Archivio per popoli delle steppe

Eurasia: storia di uno stupro continuo

Posted in Antropologia with tags , , on giugno 7, 2008 by erodoto

Il Cielo è maschile, è sanguigno, è “il donante”, è lo spazio aperto e i luoghi alti.

La Terra è femminile, è umorale, è “il ricettivo”, è la caverna e i luoghi ctonici.

I Popoli delle Steppe sono il Cielo. I popoli stanziali, la Terra.

Indoeuropei, turanici, mongoli, yamato, cosacchi i primi.

Preindoeuropei, mesopotamici, protocinesi, meluhha, jomon, minoici i secondi.

Geograficamente, ai primi è appartenuto l’heartland, il cuore del continente eurasiatico, le steppe e i pascoli, ai secondi il rimland, la periferia delle pianure fertili, delle insenature e delle isole ospitali per la pesca e il commercio.

Ogni qual volta un’orda dei popoli delle steppe si è abbattuta sulle civiltà – o culture – stanziali del rimland è come se un immenso stupro si fosse verificato. Era un maschio feroce che si avventava su una femmina indifesa.

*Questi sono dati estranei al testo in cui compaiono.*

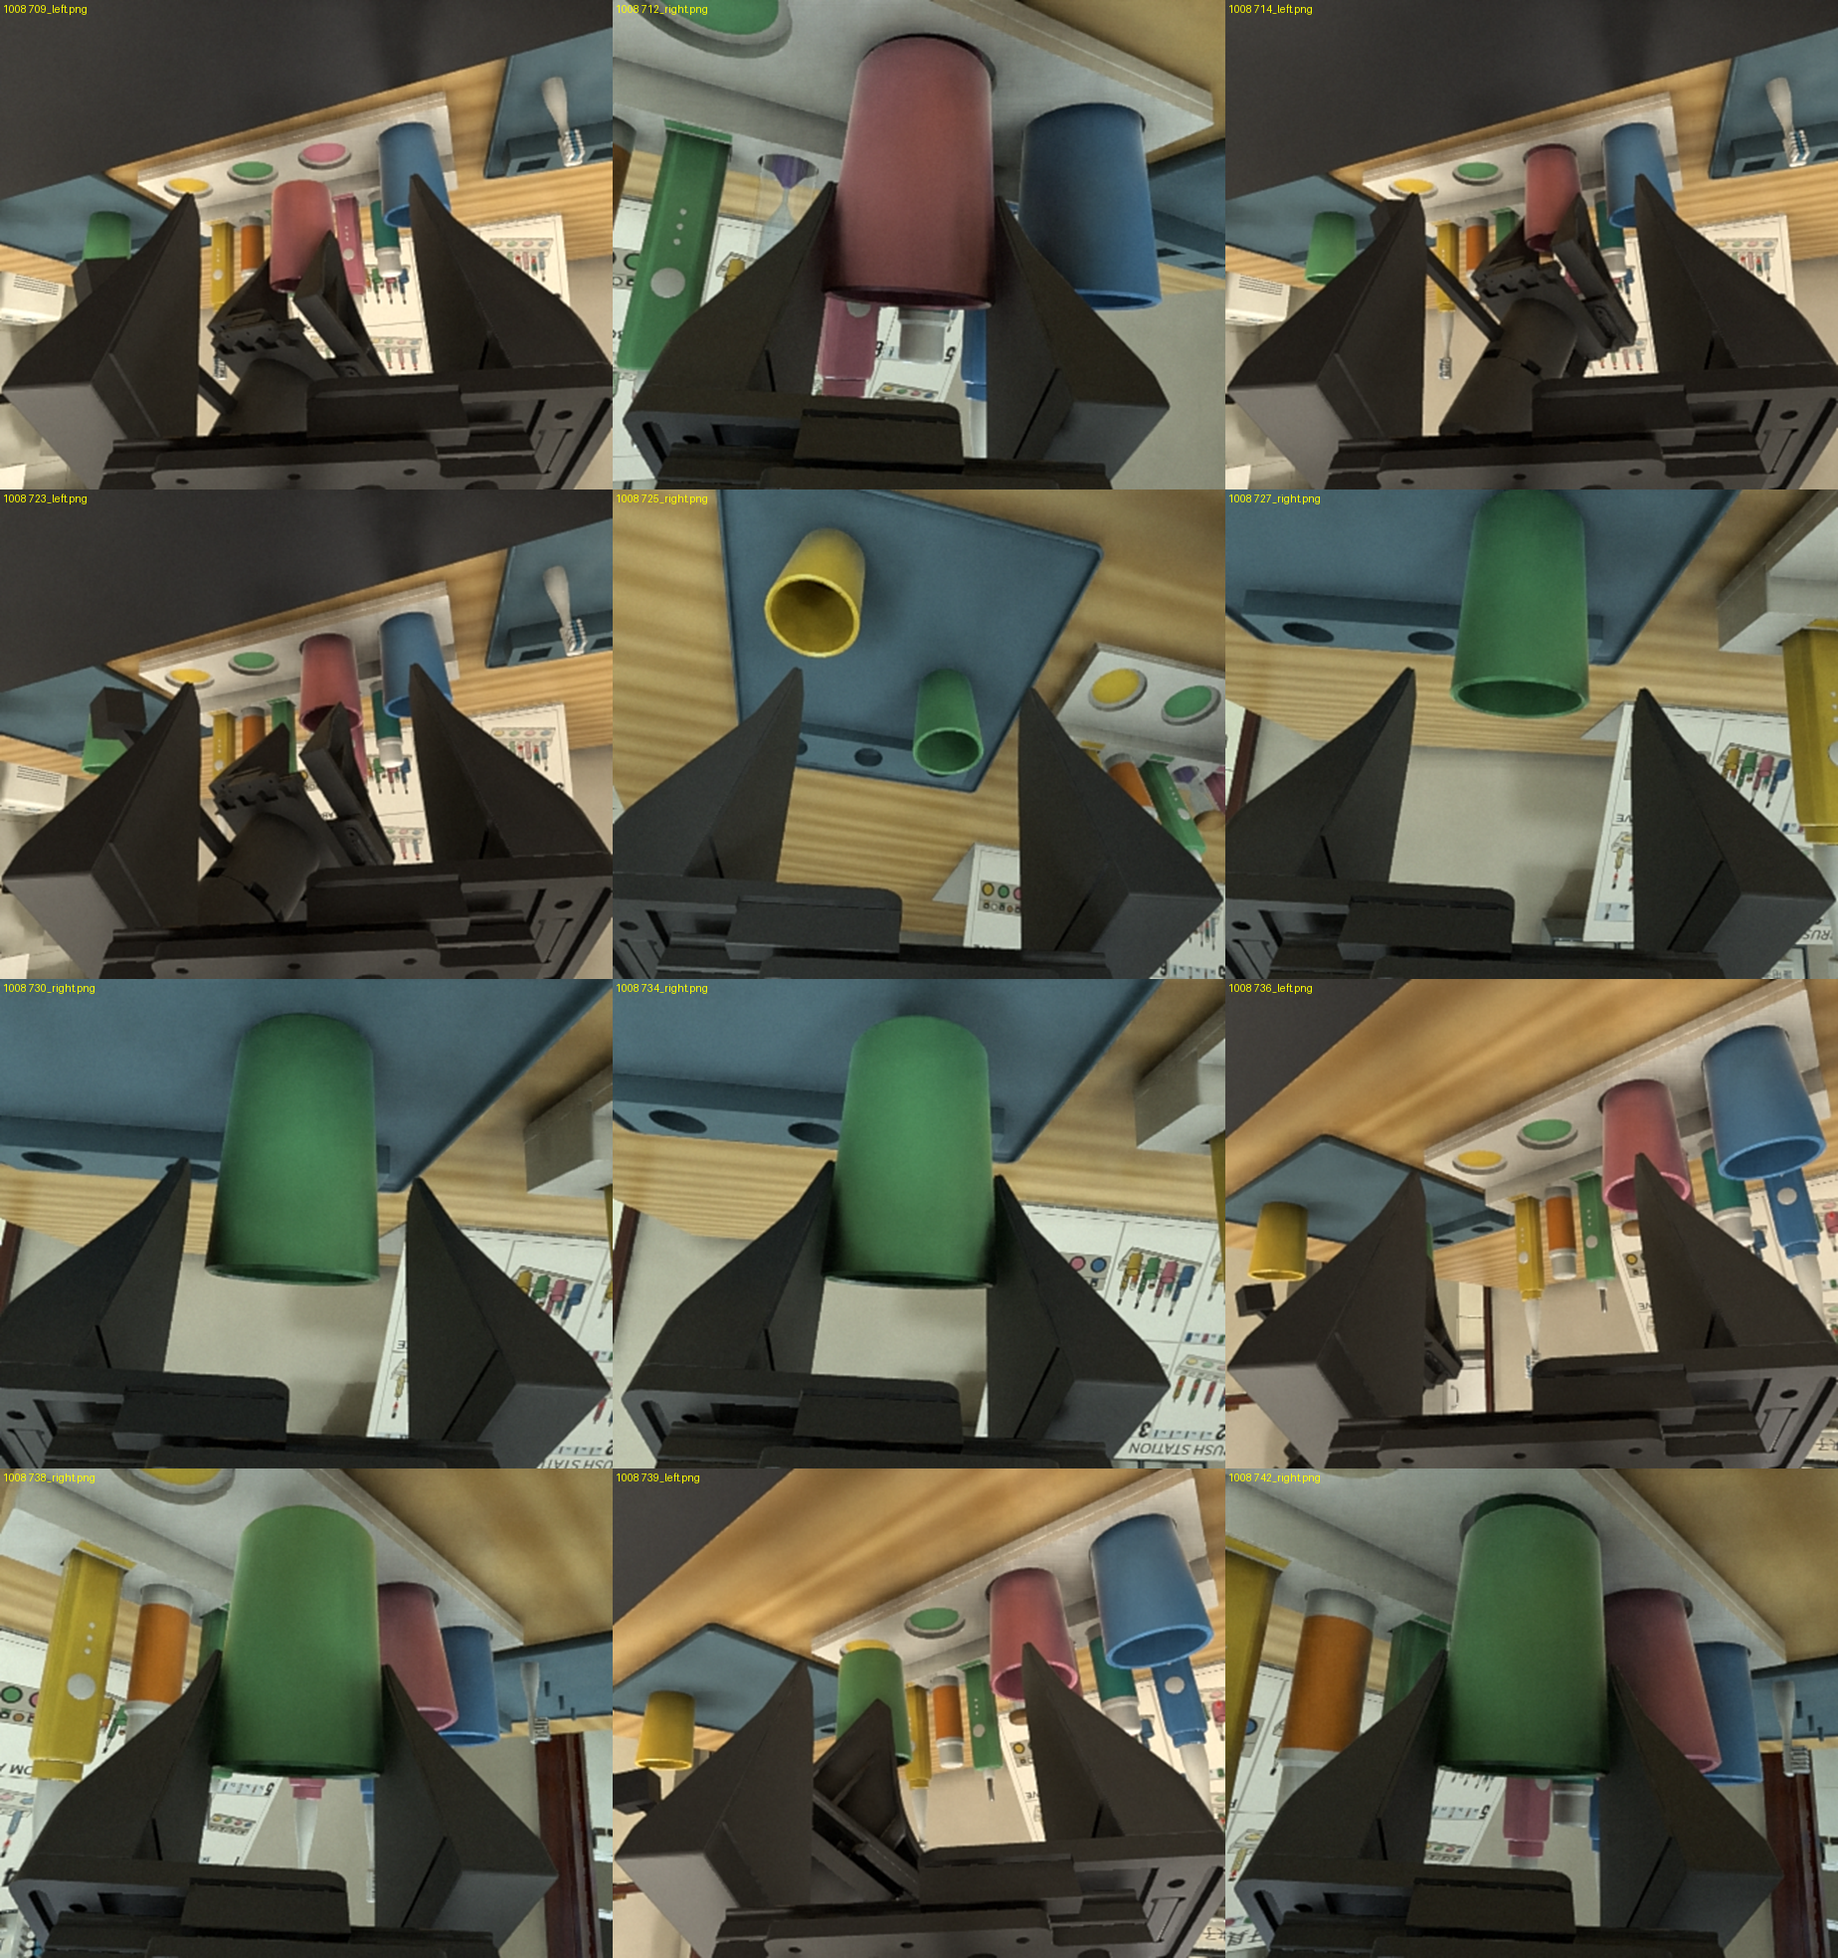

Dallo stupro sono nate di volta in volta le varie civiltà sincretiche del nostro mondo. Gli arii invadono India, Mesopotamia, Ellade, Italia, Nordeuropa. Nascono gli imperi hindi, la civiltà medio-persiana, la civiltà achea e poi ellenica, le civiltà italiche, le culture celtiche. In oriente le varie ondate mongole e tibetane si abbattono sulla Cina Shang e sul Giappone Jomon, e nascono le civiltà Yayoi e quella degli Zhou.

Non è un caso probabilmente che anche dal punto di vista religioso (con l’eccezione parziale della Cina e del Giappone) la maggioranza dei popoli di civiltà contadina abbia avuto pantheon prettamente ginocentrici (si pensi ai culti della Magna Mater pre indoeuropei) mentre tutti i culti delle popolazioni delle steppe erano prettamente antropocentrici.

La vittoria dei popoli delle steppe ha sempre significato l’inserimento di un’aristocrazia all’interno di una società contadina che normalmente viene sottomessa. Tuttavia il livello di sottomissione è proporzionale tanto all’entità numerica degli invasori rispetto ai conquistati, quanto al divario culturale fra le due popolazioni: nell’antica Ellade gli achei si fusero coi minoici e gli altri pelasgi sposandone le regine (un mito trasparente nelle genealogie eroiche: Ulisse è re in quanto sposo di Penelope, figlia del re di Itaca. Menelao e Agamennone sono sovrani in quanto sposi rispettivamente di Elena e Clitemnestra, entrambe figlie di Tindaro). Tuttavia gli achei mantennero le loro istituzioni e i loro Dèi, e – come nel caso degli spartani – giunsero ad una divisione in caste feroce con le popolazioni conquistate. I parsi e i medi invece subirono molto più profondamente l’infuenza mesopotamica, arrivando a copiare le istituzioni assolutiste dei popoli assirobabilonesi conquistati. Al contrario, gli hindi schiacciarono le civiltà preesistenti cancellandole brutalmente.

Una storia che si è ripetuta nel corso dei secoli fin quando anche le steppe non sono state lentamente avvinte alla civiltà.

I germani invasero Roma, e sul corpo stanco dell’Impero edificarono l’Europa Medievale. I norreni ridiedero sangue nuovo alle isole britanniche, alla Russia, al Mezzogiorno d’Italia (ma in questo caso trattasi di una situazione sui generis, poichè anzichè popoli a cavallo si trattava di pirati marittimi). I mongoli, spintisi nelle quattro direzioni alla conquista del mondo, crearono imperi in Cina, India, Persia, Battriana, Russia.

L’ultima di queste invasioni può essere considerata quella dei manciù in Cina. Oramai le steppe erano divenute marginali. Il divario fra civiltà stanziali e popoli allevatori di cavalli troppo grande perchè costoro potessero pensare di vincere. Le rivolte cosacche in Russia e Polonia non sono che gli ultimi guizzi della vitalità delle steppe. Inoltre le religioni monoteiste hanno falsato i rapporti fra l’uomo e le Deità, inserendo un Dio impersonale, asessuato e ideale al vertice del cosmo, e non più divinità archetipiche, totemiche ed umane che partecipassero degli scontri fra uomini anch’esse.